UC Riverside

One-dimensional (1-D) nanostructure-based sensors provide better sensitivity as compared to conventional thin film-based sensors due to their comparable dimensions with respect to Debye length. Single-walled carbon nanotubes (SWNTs) are 1-D nanostructures having high electrical mobility, high mechanical strength and high specific surface area that facilitate building of low-power, ultrahigh density sensors within limited space. However, pristine SWNTs posses limited sensitivity and selectivity. This sensitivity issue could be resolved through surface modification of SWNTs with suitable recognition molecules. Choosing the right functional material, sensor performance, in terms of sensitivity, could be enhanced. The selectivity issue could be overcome by making an array of sensors using different functional material and combining them with suitable pattern recognition software and thus, developing an electronic nose.
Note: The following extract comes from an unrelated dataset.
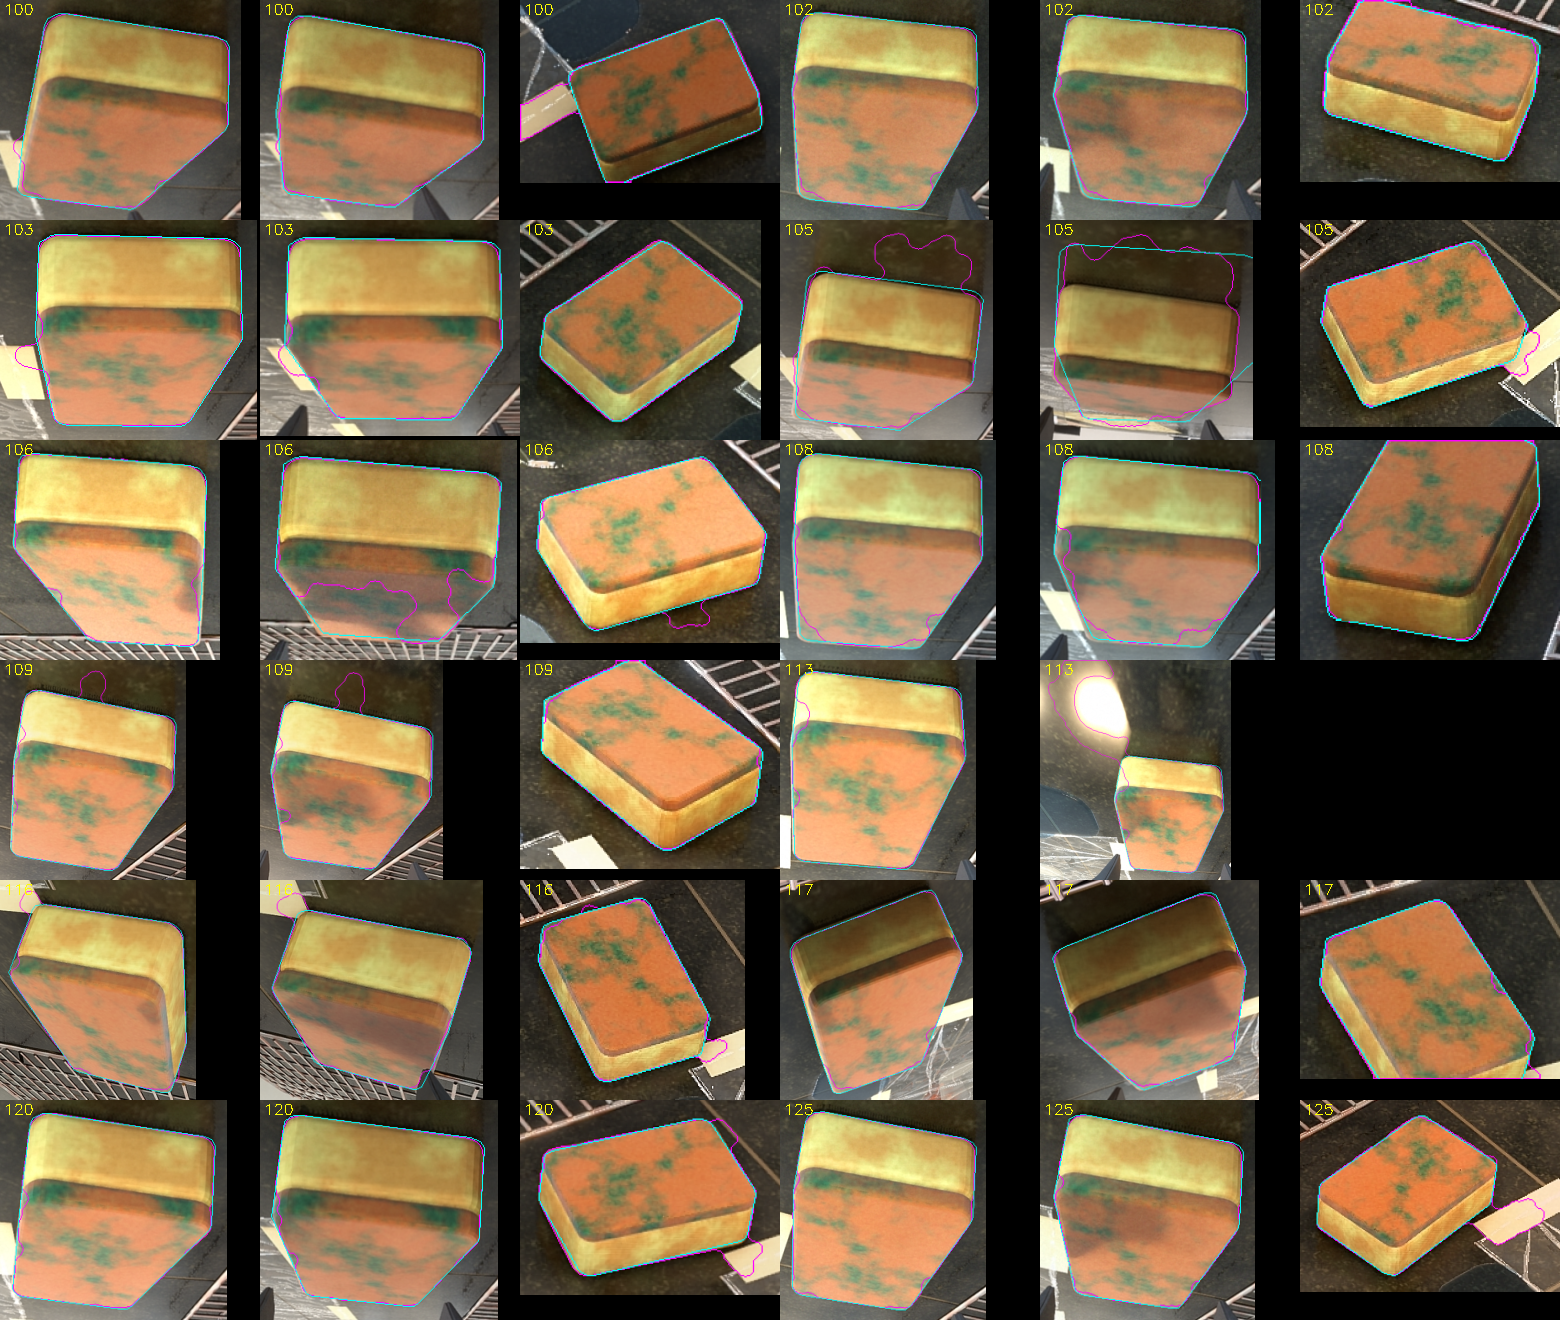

The overall objective of this dissertation is the development of a high density sensor array using single-walled carbon nanotube (SWNT) hybrid structures as building blocks for the realization of highly sensitive and discriminative sensors for monitoring of pollutants in the environment. To conceive such desired sensor characteristics, SWNTs were functionalized with organic macromolecules like porphyrins and calixarene to target VOCs in the air, and with biomolecules like polyT (a ssDNA) to target mercury ions in water. Detailed analysis of SWNT hybrid formation through different routes such as solvent casting and electrochemical techniques using macromolecules was performed to investigate structure property relations and the effect of macronucleus towards sensor performance when exposed to various analytes. The SWNT-porphyrin hybrids exhibited a discriminating capability of VOCs at room temperature. However, electrochemically modified (as opposed to solvent casting) SWNT-poly(porphyrin) hybrid improved sensor sensitivity further, retaining their discriminating capabilities and providing a sub-ppm limit of detection towards VOCs. The SWNT-poly(metalloporphyrin) hybrids also showed a probable relationship between sensor response and metal present within the porphyrin depending on the metal electronegativity. ssDNA functionalized SWNT hybrid exhibited highly selective and sensitive sensing response towards mercury ions in solvent phase.